Scenario 2: Real-time Asset Monitoring with Open-Source Telemetry and Messaging

  • Description: The "monitoring for at least one change to the plurality of computer-related hardware devices and recording information associated with the change into the centralized computerized database" (Claim 1/18) is implemented using a real-time, event-driven architecture based on open-source messaging and telemetry standards. For instance, devices can publish their operational status, sensor readings, and detected "changes" to a Kafka or Mosquitto (MQTT broker) topic. An open-source stream processing framework like Apache Flink or Apache Spark Streaming then consumes these messages, filters and processes them (Claim 11/28), and writes the "information associated with the changes" into the "centralized computerized database" (e.g., a PostgreSQL or MongoDB database). This provides "continuous monitoring" and "real-time" recording (Claim 12/29).
  • Open-Source Standard: MQTT (Message Queuing Telemetry Transport) or Kafka (Distributed Streaming Platform) for telemetry and event streaming. Apache Flink or Apache Spark Streaming for real-time data processing. PostgreSQL or MongoDB for the database.

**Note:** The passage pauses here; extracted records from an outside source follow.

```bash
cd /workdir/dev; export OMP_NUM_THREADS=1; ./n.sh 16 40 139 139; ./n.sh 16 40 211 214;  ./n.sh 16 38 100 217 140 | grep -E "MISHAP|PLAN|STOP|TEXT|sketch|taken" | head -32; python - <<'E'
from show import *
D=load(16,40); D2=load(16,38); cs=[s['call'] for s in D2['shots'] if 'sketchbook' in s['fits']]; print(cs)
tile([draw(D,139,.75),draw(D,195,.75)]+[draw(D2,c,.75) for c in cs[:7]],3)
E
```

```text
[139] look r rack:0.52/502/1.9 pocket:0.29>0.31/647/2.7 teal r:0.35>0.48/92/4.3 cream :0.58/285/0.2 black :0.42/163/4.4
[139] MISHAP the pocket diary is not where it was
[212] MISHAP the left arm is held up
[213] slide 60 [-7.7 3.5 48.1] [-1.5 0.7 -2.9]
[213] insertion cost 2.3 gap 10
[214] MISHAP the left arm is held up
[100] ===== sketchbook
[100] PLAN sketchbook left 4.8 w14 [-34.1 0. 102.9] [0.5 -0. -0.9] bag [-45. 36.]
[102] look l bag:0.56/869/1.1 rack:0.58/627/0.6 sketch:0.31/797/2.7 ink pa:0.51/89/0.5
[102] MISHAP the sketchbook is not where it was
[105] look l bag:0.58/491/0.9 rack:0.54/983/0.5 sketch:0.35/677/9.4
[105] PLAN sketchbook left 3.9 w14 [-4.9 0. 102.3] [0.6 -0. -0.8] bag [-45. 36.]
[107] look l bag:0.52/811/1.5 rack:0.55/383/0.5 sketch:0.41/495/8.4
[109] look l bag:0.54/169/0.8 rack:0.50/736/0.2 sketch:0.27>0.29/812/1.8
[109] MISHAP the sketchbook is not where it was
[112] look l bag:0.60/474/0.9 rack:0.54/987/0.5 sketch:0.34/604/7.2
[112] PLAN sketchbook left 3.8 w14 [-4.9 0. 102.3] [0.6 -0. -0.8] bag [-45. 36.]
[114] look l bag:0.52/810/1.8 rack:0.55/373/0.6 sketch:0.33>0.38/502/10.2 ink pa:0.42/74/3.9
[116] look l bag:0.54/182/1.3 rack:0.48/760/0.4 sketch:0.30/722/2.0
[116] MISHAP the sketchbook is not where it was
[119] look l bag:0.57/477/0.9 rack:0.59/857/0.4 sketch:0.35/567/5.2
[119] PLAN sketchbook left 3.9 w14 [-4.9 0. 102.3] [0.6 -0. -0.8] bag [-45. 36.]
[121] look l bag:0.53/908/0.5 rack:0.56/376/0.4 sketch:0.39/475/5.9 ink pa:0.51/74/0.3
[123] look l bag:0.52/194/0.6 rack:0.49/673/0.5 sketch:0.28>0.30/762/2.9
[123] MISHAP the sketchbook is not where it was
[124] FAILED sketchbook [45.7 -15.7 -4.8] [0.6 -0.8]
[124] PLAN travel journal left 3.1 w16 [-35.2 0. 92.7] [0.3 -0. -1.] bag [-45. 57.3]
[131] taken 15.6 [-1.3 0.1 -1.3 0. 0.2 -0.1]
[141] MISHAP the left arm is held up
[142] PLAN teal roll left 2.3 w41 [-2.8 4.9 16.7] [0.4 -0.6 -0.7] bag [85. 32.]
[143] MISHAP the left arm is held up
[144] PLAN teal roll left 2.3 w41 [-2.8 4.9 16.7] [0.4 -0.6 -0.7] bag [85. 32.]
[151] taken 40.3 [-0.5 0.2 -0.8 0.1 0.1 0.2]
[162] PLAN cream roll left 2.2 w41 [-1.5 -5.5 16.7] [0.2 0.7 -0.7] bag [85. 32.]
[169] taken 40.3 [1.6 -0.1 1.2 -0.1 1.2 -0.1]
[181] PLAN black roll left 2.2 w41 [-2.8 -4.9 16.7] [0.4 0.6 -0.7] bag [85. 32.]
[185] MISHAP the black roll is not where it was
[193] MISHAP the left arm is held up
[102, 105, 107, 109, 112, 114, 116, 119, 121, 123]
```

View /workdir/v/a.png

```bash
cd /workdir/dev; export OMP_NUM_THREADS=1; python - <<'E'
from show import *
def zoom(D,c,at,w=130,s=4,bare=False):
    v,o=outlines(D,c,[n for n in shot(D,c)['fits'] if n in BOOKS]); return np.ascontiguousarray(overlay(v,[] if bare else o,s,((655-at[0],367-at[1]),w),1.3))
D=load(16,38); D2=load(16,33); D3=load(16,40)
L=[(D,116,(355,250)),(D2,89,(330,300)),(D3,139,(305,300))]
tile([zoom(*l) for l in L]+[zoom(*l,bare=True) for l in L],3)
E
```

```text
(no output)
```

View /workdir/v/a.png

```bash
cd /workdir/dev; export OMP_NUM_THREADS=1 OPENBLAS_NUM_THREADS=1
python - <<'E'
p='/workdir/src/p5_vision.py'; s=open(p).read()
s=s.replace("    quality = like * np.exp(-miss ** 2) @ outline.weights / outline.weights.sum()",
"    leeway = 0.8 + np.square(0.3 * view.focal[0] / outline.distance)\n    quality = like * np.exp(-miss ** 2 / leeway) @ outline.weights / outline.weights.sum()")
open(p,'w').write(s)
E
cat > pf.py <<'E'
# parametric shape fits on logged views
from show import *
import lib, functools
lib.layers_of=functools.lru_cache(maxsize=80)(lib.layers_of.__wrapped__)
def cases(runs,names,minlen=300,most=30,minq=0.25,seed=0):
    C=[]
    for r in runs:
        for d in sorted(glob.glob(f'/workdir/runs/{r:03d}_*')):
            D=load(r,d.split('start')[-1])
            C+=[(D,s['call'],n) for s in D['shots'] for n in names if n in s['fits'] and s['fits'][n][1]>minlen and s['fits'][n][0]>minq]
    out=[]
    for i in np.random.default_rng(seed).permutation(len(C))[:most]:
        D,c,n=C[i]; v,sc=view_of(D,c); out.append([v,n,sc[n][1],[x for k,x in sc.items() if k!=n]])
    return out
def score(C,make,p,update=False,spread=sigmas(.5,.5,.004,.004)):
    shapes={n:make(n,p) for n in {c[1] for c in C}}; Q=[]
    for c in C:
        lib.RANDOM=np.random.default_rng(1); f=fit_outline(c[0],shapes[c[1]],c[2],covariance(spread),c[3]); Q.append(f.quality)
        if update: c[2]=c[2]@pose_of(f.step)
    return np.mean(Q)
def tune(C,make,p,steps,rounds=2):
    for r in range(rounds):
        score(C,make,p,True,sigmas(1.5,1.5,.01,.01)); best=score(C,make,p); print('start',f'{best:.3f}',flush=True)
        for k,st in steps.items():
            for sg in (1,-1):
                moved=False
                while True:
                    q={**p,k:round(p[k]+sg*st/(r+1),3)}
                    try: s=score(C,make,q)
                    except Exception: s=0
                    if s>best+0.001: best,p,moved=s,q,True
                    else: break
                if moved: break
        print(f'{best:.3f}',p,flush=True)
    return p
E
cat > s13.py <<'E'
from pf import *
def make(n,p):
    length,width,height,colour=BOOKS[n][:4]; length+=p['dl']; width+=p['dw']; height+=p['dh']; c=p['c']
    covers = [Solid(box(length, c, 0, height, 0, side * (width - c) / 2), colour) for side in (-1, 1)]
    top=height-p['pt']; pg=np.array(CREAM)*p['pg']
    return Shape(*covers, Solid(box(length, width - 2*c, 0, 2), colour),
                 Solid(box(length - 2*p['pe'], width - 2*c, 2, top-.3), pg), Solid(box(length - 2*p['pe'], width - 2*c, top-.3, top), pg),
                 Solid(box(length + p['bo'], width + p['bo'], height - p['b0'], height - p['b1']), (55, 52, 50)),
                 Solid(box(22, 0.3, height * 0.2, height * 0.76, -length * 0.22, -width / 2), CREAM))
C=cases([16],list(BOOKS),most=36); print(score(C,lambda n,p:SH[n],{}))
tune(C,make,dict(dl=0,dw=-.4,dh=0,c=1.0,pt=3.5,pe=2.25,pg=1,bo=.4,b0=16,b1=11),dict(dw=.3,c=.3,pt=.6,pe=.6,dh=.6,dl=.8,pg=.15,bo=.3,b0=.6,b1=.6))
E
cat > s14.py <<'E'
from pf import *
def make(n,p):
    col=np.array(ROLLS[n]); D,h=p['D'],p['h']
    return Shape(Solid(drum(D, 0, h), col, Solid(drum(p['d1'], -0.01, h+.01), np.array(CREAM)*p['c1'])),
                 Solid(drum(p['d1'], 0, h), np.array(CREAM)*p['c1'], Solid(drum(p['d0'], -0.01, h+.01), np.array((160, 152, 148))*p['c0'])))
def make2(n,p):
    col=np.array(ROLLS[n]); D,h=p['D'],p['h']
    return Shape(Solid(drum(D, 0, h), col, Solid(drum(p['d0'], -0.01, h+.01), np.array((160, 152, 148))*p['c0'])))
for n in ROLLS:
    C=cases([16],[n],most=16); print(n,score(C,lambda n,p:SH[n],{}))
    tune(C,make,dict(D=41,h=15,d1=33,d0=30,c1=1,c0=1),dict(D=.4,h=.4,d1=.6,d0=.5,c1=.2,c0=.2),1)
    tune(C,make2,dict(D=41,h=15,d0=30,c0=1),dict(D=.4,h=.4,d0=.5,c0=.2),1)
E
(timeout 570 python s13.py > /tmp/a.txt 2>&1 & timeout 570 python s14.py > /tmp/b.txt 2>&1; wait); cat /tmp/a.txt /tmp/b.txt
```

Scenario 3: Automated Software Application Management using Open-Source Orchestration and Package Managers

  • Description: The "monitoring, updating, or controlling versions of software resident on the computer-related hardware devices" (Claim 16/33) and the "recording information from the transition event" (specifically, software installation/update) are achieved through integration with open-source software orchestration and package management tools. For example, "software application information" (Claim 2/25) and "new asset information" (e.g., pre-approved software builds) are stored in the "centralized computerized database." Ansible, Puppet, or Chef playbooks, managed centrally, are used to define and enforce desired software configurations across the "computer-related hardware devices." When a software update "transition event" occurs, the orchestration tool deploys the new version and updates the centralized database with the new software versions and installation logs. Deviations detected by "monitoring for at least one change" (e.g., unauthorized software installation) can trigger automated remediation via the orchestration tool.
  • Open-Source Standard: Ansible, Puppet, or Chef for configuration management and software deployment. APT, Yum, or npm (Node Package Manager) for managing software packages on the devices.